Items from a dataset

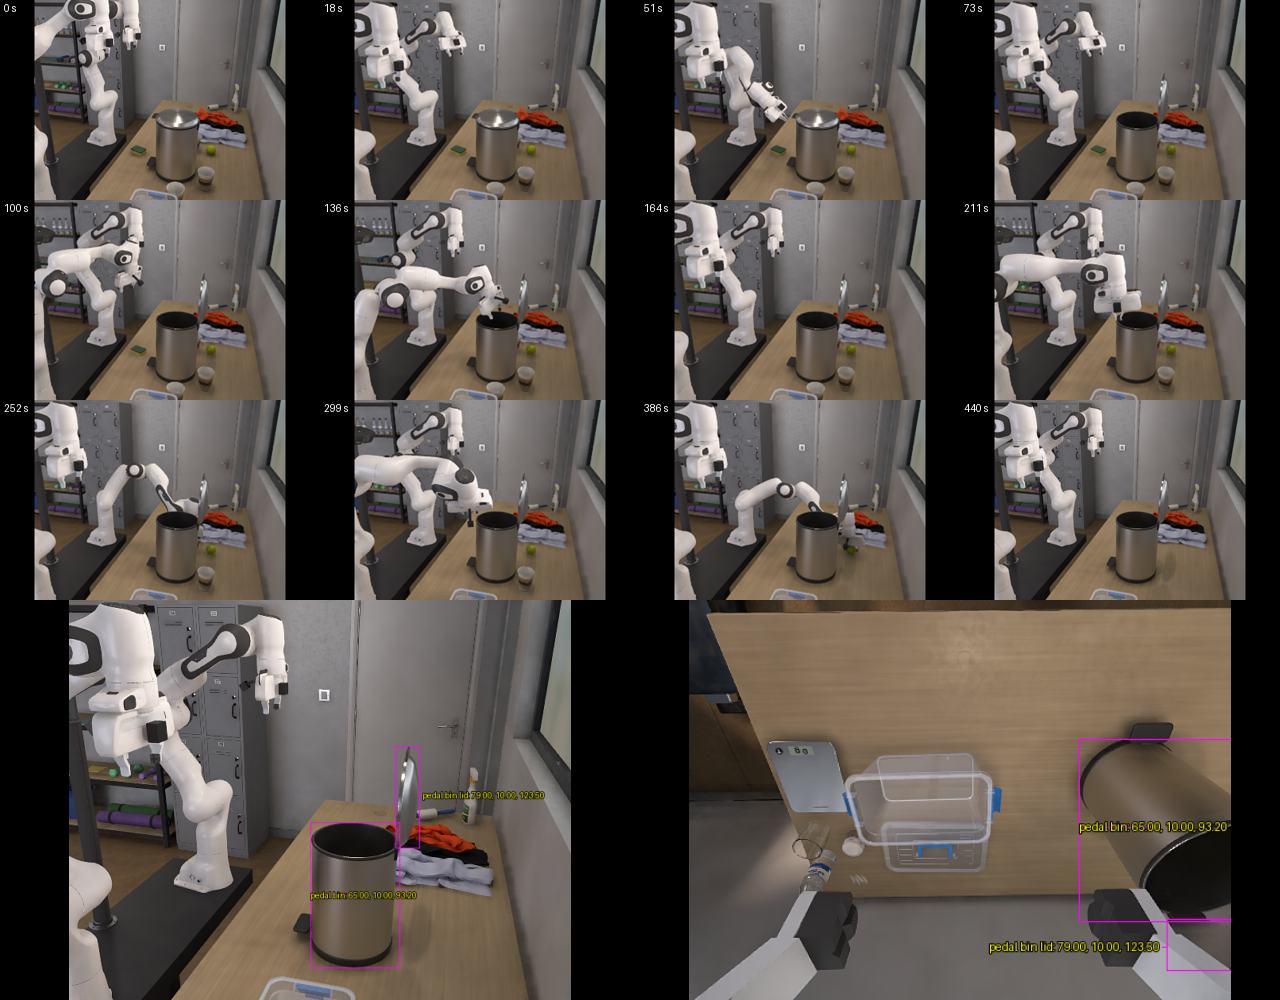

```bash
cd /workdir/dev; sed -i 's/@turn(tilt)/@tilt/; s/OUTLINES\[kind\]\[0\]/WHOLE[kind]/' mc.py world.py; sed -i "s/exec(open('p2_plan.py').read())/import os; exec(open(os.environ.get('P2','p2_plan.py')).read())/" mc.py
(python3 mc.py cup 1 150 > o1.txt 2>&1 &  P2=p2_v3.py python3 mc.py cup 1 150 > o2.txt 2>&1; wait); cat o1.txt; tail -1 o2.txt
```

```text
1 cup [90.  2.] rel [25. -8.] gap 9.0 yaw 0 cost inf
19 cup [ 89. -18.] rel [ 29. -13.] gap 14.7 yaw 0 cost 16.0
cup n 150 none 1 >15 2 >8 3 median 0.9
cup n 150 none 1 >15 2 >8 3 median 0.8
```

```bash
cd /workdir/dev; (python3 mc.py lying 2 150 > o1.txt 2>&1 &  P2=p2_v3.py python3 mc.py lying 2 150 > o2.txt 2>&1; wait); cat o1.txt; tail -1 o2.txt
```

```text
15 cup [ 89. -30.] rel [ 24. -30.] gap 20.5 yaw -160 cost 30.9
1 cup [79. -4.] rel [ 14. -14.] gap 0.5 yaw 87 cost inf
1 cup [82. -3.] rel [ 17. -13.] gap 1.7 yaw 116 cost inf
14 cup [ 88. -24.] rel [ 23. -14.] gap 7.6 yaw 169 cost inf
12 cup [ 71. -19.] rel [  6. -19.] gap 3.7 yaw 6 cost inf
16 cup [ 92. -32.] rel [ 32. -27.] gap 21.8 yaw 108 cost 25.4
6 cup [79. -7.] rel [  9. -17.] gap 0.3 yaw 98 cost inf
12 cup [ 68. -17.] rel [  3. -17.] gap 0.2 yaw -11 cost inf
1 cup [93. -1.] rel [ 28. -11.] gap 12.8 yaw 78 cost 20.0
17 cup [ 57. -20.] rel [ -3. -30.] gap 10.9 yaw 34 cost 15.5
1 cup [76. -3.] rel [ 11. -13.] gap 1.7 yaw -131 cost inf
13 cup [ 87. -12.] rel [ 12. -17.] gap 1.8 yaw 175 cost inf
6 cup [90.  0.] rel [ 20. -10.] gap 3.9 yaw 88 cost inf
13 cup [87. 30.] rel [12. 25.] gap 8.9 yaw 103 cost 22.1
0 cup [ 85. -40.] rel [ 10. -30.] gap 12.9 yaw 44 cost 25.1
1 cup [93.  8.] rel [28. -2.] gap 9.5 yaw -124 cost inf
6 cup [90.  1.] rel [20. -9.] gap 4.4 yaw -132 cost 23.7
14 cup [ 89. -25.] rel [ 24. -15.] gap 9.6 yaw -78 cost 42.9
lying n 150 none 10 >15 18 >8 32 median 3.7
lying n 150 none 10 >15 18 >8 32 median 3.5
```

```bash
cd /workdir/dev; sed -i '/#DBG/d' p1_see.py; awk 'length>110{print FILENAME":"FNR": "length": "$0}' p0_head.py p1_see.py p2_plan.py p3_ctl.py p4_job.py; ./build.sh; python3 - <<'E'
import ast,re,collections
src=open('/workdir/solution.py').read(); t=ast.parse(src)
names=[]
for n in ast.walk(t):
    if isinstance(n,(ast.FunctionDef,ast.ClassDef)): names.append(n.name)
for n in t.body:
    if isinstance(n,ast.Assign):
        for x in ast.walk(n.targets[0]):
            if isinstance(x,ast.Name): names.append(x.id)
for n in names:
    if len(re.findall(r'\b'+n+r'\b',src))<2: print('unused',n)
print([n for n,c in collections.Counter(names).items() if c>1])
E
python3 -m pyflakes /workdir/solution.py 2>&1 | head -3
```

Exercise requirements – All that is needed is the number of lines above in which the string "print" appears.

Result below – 3